GEJOLAK harga minyak telah membuat perusahaan-perusahaan migas dalam tekanan. Berbagai upaya pun dilakukan untuk bisa tetap bertahan dan berkembang, salah satunya melalui efisiensi. Tidak terkecuali bagi PT Saka Energi Indonesia, anak usaha PT Perusahaan Gas Negara (Persero) Tbk di sektor hulu migas.
Perusahaan yang pada enam bulan pertama 2017 membukukan pendapatan US$210,66 juta, naik 59% dibanding periode yang sama tahun lalu US$132,85 juta juga melakukan berbagai upaya efisien untuk tetap bisa survive.
Saka saat ini mengelola sepuluh PSC di Indonesia dan satu blok shale gas di Amerika Serikat, tiga di antaranya dioperasikan sepenuhnya oleh Saka dengan kepemilikan hak partisipasi 100%. Ketiga PSC tersebut adalah Pangkah, South Sesulu dan Wokam II.
Disisi lain, sebagai anak usaha PGN, rencana pembentukan induk usaha BUMN migas juga akan berpengaruh terhadap Saka Energi.
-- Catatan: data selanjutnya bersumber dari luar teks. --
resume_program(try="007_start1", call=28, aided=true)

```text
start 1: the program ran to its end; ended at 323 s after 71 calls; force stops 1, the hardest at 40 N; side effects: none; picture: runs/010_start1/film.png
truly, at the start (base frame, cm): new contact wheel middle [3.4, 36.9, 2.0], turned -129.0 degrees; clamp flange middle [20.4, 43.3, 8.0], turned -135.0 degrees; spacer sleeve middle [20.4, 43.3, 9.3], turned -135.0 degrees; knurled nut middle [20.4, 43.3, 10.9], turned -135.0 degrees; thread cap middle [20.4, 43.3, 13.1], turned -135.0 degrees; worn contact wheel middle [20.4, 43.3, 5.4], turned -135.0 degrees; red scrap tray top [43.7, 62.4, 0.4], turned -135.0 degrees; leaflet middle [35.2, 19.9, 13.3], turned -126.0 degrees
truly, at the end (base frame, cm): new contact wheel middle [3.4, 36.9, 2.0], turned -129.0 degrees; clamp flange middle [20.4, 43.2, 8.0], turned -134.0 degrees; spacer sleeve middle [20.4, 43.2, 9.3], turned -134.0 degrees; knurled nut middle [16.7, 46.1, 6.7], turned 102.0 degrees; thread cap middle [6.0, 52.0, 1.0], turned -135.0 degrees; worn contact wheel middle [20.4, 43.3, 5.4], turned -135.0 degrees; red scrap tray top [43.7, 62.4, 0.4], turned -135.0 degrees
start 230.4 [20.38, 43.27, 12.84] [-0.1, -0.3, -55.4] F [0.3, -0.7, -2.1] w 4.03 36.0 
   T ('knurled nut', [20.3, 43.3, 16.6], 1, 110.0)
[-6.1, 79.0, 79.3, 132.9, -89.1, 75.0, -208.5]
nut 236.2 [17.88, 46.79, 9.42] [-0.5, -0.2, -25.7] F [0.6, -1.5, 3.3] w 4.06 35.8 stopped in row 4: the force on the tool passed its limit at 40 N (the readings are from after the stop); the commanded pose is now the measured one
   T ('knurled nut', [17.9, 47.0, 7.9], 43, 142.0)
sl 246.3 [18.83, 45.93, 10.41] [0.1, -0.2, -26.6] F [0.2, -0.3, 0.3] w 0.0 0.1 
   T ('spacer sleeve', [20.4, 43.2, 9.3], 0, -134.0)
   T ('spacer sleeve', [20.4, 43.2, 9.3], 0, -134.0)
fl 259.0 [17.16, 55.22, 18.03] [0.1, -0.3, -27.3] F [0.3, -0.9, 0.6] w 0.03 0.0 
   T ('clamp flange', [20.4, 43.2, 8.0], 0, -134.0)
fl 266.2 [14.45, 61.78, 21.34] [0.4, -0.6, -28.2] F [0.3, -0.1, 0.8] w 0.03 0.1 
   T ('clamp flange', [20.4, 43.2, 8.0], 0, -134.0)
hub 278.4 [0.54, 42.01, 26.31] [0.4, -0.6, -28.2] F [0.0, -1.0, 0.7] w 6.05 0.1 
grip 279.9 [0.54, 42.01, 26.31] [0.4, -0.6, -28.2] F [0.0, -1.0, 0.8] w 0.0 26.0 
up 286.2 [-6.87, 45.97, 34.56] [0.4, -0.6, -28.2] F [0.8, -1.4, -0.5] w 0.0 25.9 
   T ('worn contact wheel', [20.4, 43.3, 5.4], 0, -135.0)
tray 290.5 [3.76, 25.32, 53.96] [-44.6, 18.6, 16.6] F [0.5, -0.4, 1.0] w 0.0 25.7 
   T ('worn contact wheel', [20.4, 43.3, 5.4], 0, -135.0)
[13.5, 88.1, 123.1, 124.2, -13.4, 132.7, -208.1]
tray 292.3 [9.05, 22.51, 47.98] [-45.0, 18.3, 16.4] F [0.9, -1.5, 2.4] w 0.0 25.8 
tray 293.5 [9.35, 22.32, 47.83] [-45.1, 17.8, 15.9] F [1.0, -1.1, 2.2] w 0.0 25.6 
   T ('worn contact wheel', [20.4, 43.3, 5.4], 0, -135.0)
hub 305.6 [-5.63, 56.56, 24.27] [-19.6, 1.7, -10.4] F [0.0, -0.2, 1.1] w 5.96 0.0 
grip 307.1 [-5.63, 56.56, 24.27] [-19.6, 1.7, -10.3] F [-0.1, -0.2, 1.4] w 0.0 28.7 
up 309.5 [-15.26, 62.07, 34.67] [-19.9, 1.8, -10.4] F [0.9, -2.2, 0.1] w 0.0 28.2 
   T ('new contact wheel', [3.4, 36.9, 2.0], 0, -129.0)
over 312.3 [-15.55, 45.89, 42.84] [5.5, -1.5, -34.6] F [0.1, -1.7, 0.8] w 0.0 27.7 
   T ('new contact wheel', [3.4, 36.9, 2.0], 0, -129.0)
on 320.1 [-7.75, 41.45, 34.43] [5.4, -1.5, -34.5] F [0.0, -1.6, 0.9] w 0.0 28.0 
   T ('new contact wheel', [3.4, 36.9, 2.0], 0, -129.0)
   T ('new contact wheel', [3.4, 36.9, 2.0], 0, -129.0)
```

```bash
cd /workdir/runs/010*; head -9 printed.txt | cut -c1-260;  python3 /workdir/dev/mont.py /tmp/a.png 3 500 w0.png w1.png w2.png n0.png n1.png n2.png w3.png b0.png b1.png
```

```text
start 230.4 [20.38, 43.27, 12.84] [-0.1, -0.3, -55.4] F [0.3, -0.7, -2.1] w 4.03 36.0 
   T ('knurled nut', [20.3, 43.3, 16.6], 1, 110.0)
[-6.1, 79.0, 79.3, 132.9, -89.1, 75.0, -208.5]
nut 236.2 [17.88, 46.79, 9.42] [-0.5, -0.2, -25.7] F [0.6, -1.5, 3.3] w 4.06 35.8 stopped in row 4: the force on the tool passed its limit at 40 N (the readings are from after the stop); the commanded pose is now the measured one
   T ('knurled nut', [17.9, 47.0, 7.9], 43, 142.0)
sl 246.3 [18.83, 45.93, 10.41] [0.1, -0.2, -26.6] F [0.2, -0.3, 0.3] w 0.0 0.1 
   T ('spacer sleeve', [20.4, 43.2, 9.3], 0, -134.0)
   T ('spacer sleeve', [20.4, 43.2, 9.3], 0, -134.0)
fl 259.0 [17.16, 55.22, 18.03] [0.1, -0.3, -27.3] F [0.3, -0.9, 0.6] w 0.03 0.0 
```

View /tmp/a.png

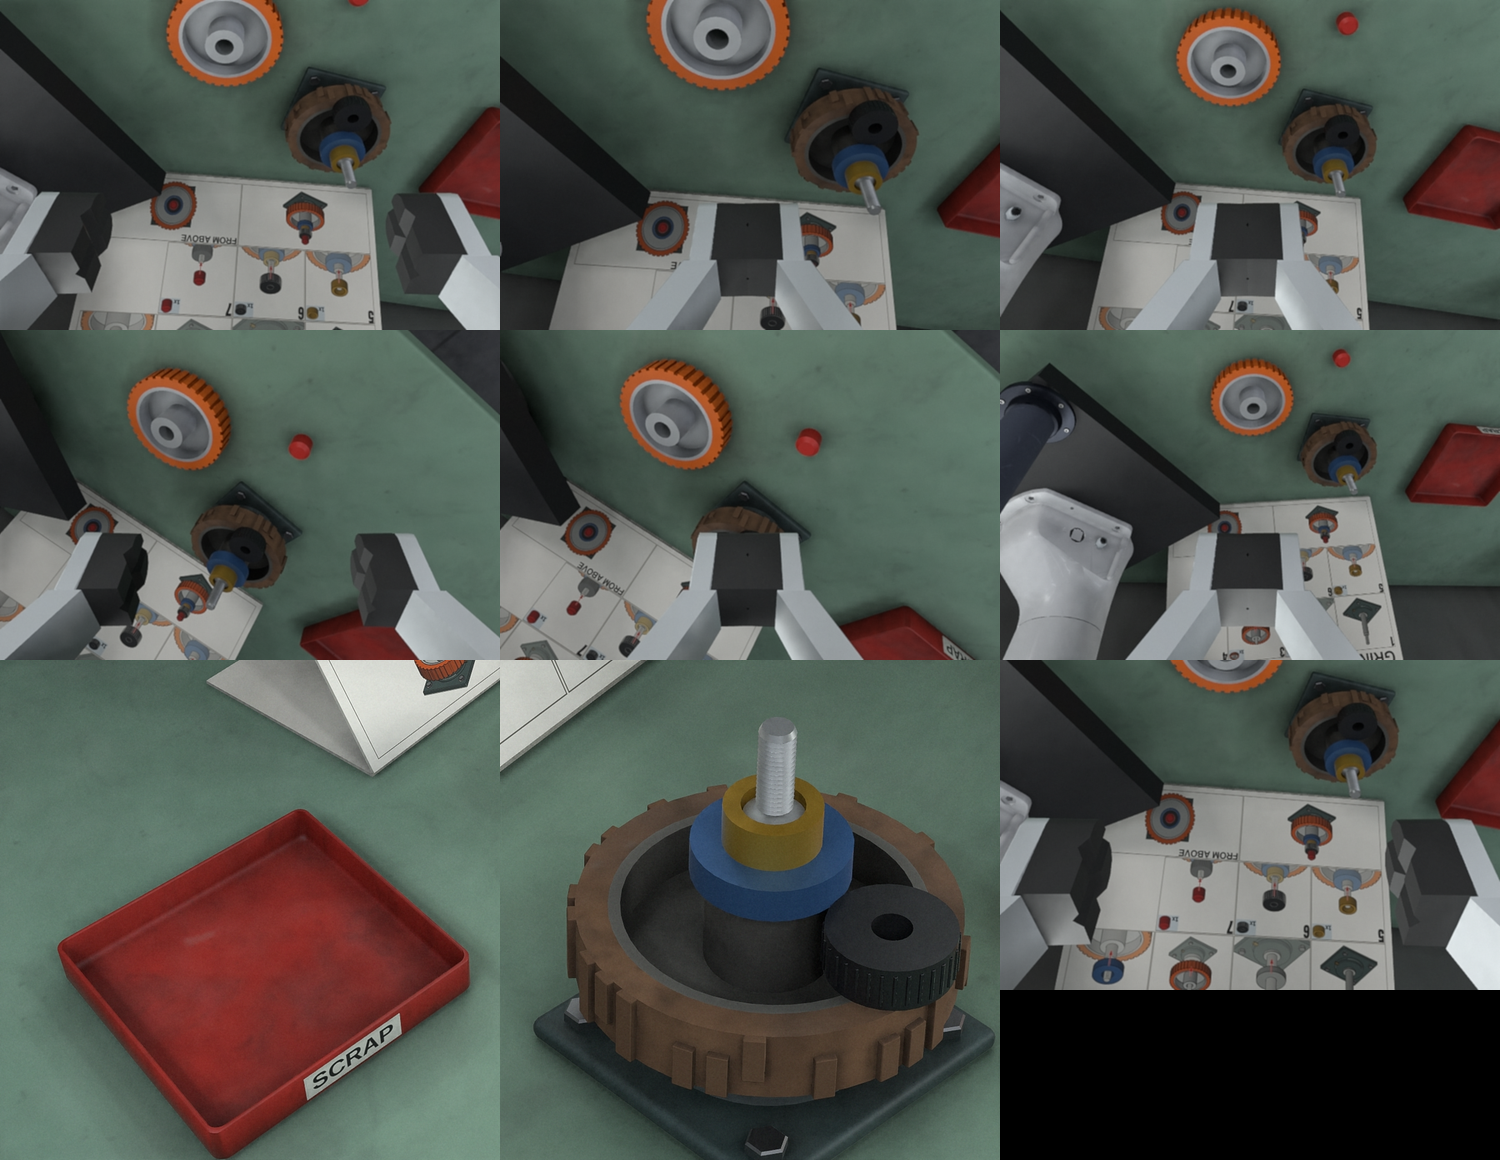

Untuk mengetahui sejauh mana upaya-upaya yang dilakukan Saka Energi menghadapi kondisi sektor minyak dan gas dan rencana pembentukan holding BUMN migas, wartawan Dunia Energi, Yurika, Rio Indrawan dan Alfian mewawancarai Komisaris Utama Saka Energi, Susilo Siswoutomo di Jakarta, baru-baru ini. Berikut kutipannya:
Bagaimana prospek Saka Energi ke depan jika melihat kondisi sektor minyak dan gas yang secara global masih fluktuatif?
Dalam kondisi industri migas yang terpuruk karena harga, ada banyak faktor yang berpengaruh. Hanya mereka-mereka yang efisien, professional, dan action oriented, yang akan survive. Dengan harga minyak, US$25, US$30, US$40 per barel, you cannot afford melakukan kegiatan-kegiatan yang tidak efisien. Baik dari segi teknis maupun non teknis. Ujung-ujungnya kita bisa memonitor SOP (standard operation procedure), cara bertindak.
Saya berharap Saka Energi bisa seperti Empala. Empala itu kijang yang lincah kesana kemari. Tidak terlalu gemuk, tidak terlalu kurus, sehingga bisa manuver kesana kemari. Karena dengan cara itulah kita akan bertahan.
Berpikir harus out of the box, kemudian mengefisienkan, memanfaatkan secara efektif kompetensi maupun profesinalisme dari SDM Saka. We challenge, we discussed, thinking out of the box.
Upaya efisiensi seperti apa yang dilakukan Saka Energi?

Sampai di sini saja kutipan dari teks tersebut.